Ewuradwoa herself had gone to Holy Child School, and her mates, HOPSA 62, organised a special mass on March 25, 2024, on what would have been her 80th birthday. But the funeral at Christ the King was totally dominated by the old students, old teachers, year groups and even current students of St Mary’s Senior High School, where Ewuradwoa had been headmistress from 1980 till 2000.
Today, it would be almost impossible to imagine that anyone would be able to head a school, at any level, for 20 years. Of course, people of my generation would not find anything strange in such a phenomenon, as we grew up with schools being run by and identified with legendary figures for years.
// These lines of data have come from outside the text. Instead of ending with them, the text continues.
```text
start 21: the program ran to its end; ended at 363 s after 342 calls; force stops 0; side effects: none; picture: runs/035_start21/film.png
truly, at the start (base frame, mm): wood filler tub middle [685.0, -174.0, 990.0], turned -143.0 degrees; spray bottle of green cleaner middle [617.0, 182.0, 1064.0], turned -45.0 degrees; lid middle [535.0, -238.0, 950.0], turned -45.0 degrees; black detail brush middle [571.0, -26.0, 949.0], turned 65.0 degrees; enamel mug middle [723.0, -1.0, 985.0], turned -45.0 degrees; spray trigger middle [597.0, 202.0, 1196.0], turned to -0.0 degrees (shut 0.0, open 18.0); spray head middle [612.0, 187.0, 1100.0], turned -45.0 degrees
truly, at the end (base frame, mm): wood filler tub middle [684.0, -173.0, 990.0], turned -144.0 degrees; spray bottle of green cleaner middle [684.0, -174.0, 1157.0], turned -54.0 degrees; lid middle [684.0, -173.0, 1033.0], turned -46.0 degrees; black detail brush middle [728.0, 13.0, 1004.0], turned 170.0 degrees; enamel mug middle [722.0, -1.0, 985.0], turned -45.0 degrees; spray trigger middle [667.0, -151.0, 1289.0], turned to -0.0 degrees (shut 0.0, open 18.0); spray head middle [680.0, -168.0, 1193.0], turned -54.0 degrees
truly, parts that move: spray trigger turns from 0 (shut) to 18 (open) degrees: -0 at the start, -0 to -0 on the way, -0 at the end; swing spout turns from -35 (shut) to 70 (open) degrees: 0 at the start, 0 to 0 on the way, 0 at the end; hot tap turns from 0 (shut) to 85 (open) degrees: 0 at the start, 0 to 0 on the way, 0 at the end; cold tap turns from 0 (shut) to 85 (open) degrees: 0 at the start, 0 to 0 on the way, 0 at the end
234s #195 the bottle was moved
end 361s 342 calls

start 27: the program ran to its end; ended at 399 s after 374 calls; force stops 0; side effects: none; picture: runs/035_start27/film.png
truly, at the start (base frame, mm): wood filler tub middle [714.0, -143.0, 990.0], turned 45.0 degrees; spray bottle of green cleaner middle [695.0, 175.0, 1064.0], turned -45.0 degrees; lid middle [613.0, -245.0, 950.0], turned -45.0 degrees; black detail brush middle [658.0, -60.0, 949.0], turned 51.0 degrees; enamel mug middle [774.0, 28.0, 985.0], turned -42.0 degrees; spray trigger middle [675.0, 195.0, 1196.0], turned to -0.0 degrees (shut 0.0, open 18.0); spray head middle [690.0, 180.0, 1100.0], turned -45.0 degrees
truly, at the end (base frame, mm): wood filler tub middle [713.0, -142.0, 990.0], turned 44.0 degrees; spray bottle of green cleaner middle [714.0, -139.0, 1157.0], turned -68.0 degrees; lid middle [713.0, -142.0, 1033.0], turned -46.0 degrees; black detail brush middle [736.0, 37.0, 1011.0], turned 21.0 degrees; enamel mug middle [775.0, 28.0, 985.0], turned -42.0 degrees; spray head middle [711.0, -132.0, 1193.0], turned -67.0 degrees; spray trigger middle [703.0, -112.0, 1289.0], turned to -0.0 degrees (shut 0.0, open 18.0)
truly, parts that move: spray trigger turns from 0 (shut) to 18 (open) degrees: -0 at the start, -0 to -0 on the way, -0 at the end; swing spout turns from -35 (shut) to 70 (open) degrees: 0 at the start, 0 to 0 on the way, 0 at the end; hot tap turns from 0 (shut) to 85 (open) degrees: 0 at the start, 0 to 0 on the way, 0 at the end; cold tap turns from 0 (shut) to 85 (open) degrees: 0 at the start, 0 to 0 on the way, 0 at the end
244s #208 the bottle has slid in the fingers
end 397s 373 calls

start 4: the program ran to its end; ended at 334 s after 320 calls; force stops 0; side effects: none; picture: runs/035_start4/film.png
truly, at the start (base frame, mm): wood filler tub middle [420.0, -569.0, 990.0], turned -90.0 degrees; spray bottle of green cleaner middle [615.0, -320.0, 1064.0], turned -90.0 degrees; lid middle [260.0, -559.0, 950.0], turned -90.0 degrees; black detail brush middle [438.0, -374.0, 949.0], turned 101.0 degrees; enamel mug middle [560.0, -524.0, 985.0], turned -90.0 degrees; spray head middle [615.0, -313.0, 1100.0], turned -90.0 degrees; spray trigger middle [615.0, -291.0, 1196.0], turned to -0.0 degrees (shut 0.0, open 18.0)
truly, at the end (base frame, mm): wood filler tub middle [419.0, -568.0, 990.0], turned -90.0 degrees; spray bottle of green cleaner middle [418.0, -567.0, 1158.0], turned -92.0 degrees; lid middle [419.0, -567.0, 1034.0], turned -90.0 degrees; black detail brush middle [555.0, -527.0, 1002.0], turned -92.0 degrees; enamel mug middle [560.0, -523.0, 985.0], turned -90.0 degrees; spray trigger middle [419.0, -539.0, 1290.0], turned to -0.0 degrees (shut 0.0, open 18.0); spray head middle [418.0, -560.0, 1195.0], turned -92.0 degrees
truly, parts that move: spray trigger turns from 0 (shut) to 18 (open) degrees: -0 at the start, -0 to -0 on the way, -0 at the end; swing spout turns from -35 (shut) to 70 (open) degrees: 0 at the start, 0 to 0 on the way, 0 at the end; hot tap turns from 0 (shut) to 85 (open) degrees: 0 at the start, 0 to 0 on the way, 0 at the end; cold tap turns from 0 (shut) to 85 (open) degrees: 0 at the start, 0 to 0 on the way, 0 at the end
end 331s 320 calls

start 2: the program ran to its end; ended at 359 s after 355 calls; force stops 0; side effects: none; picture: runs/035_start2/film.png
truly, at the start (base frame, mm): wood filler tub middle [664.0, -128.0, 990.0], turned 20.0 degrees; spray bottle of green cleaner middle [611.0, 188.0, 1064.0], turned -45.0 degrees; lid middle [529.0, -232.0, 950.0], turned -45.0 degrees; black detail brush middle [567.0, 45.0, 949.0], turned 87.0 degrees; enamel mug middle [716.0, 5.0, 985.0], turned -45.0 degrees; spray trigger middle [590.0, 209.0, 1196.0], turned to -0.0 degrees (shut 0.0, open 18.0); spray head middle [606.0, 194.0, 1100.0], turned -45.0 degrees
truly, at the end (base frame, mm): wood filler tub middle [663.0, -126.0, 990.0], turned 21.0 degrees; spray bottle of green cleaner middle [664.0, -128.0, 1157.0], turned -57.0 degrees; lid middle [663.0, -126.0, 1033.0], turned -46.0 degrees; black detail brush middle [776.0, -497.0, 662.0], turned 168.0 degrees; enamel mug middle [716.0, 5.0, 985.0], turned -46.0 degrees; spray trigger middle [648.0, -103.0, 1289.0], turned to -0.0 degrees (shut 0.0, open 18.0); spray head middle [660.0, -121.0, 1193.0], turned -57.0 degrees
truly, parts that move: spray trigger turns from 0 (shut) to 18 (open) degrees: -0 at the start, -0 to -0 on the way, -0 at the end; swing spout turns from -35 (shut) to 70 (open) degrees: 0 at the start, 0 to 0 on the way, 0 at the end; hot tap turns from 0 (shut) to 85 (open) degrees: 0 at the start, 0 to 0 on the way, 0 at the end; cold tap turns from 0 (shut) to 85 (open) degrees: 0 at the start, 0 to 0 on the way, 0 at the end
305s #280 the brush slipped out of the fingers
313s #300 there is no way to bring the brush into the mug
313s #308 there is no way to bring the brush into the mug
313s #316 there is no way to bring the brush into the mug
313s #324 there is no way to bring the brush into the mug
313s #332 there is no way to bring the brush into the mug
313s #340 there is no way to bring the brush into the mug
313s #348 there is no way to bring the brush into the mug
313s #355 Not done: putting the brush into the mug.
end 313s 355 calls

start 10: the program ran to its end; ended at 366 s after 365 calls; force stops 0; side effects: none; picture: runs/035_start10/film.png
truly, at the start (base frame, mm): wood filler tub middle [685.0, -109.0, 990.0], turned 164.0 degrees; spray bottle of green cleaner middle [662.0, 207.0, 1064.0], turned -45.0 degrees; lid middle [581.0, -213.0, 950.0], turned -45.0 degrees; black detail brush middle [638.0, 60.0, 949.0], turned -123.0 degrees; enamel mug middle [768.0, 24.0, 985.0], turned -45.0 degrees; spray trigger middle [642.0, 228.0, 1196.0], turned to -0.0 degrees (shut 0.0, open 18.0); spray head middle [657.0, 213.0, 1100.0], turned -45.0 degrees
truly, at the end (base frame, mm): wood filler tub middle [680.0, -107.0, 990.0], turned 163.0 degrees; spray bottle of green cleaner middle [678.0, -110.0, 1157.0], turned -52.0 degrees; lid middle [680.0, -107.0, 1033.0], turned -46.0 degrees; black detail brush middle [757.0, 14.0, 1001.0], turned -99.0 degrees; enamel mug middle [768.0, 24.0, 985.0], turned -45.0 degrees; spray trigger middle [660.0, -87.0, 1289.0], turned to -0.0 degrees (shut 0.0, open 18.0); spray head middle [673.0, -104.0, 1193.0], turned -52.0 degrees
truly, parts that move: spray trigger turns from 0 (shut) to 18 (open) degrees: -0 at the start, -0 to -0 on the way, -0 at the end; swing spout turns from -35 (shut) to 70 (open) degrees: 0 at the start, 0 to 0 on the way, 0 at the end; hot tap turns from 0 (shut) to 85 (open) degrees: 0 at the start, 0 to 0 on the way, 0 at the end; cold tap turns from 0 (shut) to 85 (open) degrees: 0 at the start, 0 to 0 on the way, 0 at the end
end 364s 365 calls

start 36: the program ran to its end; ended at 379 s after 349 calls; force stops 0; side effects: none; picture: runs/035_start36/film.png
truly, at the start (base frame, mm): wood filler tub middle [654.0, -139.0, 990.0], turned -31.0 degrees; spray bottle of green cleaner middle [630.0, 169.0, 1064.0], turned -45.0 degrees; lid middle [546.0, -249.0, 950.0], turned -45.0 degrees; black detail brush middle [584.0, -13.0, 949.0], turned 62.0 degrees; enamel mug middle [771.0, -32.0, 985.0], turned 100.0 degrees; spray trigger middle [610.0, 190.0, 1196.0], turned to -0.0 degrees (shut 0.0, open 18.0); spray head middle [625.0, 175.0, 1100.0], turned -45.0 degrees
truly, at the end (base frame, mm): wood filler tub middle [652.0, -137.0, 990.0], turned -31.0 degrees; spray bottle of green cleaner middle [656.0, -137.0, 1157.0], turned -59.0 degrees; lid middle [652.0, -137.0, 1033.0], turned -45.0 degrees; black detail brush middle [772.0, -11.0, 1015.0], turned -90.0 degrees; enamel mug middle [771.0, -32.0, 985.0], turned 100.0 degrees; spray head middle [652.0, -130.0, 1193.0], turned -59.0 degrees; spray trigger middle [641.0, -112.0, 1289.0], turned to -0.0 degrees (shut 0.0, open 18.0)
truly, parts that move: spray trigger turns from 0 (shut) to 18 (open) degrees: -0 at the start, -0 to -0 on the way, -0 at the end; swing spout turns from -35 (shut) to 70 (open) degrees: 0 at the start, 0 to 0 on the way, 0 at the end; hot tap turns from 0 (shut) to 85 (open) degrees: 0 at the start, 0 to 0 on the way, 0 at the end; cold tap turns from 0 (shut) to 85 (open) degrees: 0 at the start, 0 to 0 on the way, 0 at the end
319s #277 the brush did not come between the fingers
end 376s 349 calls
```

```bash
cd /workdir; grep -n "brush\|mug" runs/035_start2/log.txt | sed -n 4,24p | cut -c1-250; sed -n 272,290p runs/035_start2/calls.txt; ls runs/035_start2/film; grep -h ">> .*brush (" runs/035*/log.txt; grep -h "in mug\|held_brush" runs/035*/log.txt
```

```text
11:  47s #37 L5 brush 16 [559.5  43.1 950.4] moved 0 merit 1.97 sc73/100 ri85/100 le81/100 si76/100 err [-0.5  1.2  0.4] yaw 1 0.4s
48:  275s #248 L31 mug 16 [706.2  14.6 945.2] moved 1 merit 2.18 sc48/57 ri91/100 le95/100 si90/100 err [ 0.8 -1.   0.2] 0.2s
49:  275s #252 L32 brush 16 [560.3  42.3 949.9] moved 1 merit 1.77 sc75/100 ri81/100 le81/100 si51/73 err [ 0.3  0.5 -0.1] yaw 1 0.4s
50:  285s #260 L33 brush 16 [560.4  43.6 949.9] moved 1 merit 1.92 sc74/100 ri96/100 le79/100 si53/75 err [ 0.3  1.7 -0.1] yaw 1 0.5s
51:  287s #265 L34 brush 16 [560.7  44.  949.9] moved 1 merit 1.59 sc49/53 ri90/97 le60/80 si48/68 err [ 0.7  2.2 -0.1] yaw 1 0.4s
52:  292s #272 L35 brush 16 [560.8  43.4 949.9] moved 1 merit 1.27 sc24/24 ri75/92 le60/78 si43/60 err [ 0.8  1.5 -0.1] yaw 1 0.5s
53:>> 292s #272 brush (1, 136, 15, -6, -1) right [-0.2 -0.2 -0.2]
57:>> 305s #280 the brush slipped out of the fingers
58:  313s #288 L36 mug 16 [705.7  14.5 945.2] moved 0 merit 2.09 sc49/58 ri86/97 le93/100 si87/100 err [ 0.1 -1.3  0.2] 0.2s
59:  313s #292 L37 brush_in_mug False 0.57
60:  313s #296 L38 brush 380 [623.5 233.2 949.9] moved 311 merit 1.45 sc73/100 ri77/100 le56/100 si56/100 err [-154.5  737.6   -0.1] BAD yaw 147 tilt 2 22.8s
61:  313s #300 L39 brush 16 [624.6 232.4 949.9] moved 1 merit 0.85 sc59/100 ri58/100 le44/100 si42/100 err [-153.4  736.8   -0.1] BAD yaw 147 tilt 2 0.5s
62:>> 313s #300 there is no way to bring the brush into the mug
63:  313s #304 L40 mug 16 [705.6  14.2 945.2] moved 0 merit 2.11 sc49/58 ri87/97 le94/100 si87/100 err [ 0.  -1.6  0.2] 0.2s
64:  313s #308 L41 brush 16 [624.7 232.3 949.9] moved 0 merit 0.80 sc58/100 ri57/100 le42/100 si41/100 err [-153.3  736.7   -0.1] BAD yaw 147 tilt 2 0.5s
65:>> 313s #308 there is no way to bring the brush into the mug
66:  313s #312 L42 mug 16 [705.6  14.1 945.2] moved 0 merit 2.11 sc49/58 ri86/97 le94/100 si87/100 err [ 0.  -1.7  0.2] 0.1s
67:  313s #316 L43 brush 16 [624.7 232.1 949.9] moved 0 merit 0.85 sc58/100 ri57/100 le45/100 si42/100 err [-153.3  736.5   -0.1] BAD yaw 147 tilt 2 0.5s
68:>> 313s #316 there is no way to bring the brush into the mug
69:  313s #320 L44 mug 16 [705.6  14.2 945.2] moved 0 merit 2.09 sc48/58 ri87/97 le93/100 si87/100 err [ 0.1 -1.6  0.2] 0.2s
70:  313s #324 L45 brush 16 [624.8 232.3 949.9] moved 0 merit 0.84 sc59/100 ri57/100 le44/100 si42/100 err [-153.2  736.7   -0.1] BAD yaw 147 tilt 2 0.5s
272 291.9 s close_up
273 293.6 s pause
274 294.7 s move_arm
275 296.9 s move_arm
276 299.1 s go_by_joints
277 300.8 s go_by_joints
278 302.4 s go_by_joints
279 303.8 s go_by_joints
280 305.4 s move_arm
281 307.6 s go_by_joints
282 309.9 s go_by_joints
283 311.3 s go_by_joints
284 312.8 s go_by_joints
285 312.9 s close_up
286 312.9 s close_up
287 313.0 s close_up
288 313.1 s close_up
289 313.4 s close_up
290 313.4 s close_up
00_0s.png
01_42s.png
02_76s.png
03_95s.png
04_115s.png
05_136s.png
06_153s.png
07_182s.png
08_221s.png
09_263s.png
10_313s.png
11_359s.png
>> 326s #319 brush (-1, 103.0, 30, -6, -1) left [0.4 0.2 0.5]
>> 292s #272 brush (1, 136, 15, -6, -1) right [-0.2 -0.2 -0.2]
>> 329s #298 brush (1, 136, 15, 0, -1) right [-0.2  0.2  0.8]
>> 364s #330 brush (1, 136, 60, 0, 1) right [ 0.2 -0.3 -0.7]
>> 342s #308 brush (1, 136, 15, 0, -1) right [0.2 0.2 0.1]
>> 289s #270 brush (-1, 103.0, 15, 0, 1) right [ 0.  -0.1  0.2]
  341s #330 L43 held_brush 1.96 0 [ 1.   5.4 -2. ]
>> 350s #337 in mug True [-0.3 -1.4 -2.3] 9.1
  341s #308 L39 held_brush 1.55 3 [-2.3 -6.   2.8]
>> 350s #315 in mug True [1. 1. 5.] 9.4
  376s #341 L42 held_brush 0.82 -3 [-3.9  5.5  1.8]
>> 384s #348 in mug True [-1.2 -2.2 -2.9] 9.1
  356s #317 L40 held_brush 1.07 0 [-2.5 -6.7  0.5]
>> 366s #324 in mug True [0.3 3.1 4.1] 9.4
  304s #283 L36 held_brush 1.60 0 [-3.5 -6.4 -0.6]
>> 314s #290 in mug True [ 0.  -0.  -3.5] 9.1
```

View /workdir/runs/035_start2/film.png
Who had ever asked how long Miss Anderson had been a head at Aburi Girls, or Bartels at Mfantsipim and W.P. Trost and Banini at Mawuli School? But things changed and headmasters did not last for very long at a school.
But for 20 years, from 1980 to 2000, Mrs Elizabeth Sowah was headmistress of St Mary’s Senior High School and she not only stamped her authority on the school, she transformed what was a small, quiet, under-the-radar school into one of the most sought-after secondary schools in the Accra area.
Up until she became headmistress in 1980, St Mary’s had been run by the expatriate Roman Catholic nuns who established the school and Mrs Sowah was the first Ghanaian headmistress.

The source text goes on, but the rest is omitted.